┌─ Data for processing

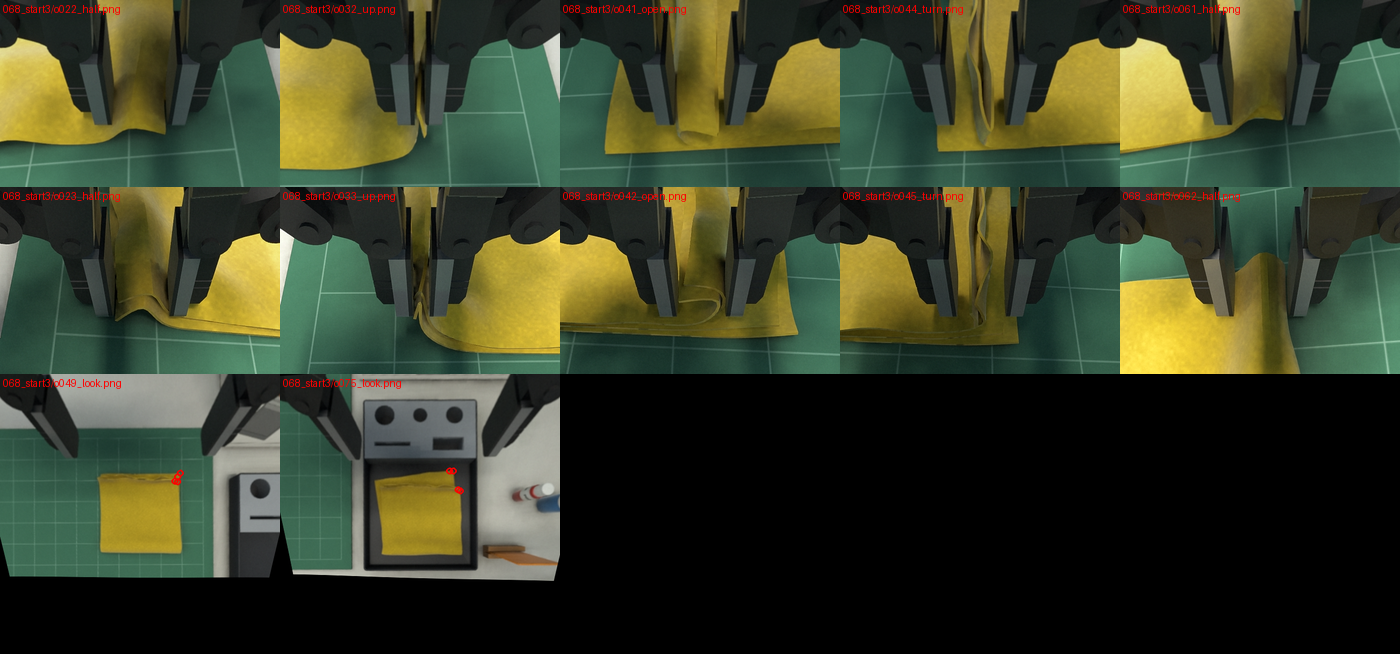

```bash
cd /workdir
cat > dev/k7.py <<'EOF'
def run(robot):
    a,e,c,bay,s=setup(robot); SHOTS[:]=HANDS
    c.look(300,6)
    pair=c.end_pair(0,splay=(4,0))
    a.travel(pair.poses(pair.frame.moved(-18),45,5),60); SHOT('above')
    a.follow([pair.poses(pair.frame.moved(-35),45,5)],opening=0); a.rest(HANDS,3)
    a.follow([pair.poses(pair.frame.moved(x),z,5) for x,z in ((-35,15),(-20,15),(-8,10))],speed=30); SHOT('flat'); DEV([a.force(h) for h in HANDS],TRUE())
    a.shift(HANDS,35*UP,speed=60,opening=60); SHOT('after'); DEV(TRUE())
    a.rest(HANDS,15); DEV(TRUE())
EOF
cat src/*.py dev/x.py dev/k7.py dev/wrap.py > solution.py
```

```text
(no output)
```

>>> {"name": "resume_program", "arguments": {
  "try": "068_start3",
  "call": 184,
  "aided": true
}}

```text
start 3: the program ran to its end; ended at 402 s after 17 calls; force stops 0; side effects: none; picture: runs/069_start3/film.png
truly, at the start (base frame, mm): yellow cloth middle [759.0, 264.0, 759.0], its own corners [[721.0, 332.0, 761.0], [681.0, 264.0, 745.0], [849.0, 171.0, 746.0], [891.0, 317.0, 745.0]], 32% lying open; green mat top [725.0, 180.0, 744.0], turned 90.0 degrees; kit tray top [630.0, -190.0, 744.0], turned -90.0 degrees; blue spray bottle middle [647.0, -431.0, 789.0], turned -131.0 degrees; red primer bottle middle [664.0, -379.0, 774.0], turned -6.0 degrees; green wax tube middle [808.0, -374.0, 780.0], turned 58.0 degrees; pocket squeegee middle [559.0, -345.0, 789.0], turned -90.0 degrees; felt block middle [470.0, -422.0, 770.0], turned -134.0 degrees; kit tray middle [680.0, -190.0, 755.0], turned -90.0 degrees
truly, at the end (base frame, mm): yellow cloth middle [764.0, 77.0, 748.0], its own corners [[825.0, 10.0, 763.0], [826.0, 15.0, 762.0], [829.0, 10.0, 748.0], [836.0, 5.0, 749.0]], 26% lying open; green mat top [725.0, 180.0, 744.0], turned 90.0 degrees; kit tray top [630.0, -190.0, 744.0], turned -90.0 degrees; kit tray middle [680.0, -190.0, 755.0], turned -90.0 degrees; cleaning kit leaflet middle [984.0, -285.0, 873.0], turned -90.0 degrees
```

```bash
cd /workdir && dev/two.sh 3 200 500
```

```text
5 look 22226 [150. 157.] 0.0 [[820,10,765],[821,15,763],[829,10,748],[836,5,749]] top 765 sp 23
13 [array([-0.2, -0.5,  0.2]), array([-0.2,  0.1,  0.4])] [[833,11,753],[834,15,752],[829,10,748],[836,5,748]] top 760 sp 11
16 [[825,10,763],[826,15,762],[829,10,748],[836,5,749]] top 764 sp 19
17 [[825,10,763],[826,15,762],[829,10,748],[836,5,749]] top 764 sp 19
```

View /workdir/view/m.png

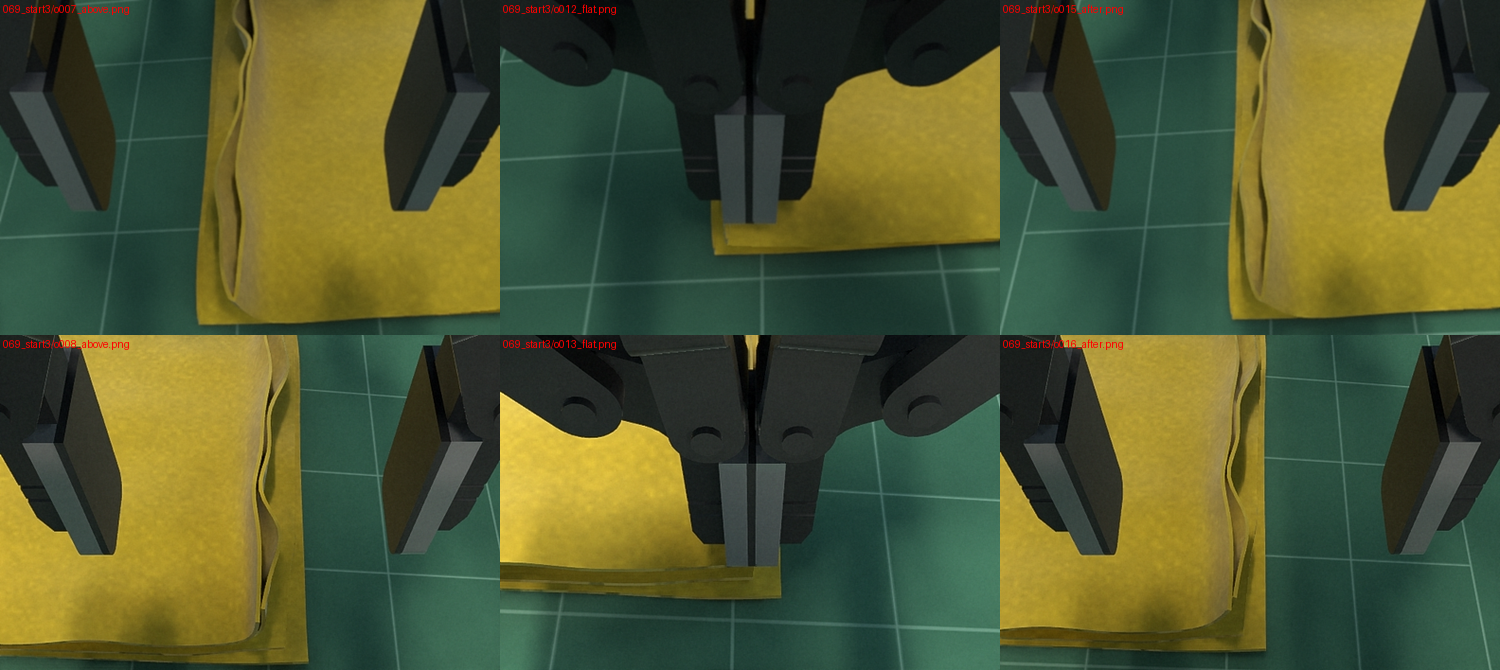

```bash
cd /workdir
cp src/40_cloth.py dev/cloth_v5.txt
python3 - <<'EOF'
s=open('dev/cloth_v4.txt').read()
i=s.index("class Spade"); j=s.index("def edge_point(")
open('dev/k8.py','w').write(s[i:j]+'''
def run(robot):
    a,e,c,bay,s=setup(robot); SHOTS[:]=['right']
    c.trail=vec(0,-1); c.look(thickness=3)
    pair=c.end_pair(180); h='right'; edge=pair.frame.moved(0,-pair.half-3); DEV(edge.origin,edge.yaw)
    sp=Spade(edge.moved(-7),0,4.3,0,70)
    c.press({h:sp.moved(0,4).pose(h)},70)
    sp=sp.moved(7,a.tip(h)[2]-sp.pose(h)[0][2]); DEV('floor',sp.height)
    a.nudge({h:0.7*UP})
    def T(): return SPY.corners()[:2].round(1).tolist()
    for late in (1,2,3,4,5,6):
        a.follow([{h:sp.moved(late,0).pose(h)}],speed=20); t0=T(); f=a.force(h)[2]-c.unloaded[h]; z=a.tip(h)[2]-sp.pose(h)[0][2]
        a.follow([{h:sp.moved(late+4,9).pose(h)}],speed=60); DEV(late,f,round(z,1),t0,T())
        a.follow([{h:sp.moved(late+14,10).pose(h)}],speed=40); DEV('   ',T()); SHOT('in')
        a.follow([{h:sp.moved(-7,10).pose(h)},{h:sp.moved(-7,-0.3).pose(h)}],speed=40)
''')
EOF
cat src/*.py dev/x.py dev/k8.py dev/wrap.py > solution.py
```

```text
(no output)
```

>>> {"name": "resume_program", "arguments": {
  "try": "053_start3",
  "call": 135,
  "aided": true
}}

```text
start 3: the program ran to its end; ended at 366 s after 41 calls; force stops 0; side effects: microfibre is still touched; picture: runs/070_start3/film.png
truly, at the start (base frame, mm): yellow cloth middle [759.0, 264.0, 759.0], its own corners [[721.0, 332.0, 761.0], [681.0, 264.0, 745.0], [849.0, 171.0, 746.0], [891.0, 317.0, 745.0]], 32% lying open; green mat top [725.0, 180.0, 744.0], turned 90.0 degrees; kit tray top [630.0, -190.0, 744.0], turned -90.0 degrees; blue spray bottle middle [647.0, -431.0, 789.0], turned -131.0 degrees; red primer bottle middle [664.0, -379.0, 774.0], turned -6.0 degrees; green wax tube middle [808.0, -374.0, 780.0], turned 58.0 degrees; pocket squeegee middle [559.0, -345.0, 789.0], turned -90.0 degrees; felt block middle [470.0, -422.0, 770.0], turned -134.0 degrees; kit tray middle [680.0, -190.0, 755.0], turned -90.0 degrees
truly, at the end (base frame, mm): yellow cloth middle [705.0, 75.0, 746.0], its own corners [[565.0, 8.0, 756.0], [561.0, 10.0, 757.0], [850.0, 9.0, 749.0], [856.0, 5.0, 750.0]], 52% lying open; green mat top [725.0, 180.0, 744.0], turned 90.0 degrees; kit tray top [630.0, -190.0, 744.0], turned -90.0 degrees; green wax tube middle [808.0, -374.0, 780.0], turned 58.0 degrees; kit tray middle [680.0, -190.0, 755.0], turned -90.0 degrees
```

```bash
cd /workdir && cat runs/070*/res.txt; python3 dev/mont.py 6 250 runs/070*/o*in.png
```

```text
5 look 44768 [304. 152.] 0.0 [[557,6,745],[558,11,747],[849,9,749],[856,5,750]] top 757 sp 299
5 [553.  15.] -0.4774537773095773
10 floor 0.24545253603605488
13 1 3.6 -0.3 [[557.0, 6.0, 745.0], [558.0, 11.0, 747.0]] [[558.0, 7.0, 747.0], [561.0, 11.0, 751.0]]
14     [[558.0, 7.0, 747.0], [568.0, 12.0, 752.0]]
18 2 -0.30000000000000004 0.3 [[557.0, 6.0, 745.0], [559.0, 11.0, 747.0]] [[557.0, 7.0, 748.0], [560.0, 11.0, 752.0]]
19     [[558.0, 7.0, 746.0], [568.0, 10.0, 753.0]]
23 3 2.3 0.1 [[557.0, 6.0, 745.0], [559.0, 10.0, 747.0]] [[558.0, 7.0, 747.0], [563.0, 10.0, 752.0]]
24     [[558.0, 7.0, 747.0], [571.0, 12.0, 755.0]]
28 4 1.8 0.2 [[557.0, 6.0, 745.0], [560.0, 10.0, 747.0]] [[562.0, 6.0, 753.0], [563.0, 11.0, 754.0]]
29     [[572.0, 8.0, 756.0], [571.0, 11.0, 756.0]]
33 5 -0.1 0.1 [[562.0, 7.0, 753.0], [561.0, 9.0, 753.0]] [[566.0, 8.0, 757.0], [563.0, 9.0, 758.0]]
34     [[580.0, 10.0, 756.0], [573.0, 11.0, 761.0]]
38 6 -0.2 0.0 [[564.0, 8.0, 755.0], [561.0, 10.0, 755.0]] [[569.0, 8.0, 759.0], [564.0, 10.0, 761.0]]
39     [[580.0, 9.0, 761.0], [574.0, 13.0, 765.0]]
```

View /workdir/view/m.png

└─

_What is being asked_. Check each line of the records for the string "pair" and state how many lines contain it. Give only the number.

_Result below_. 5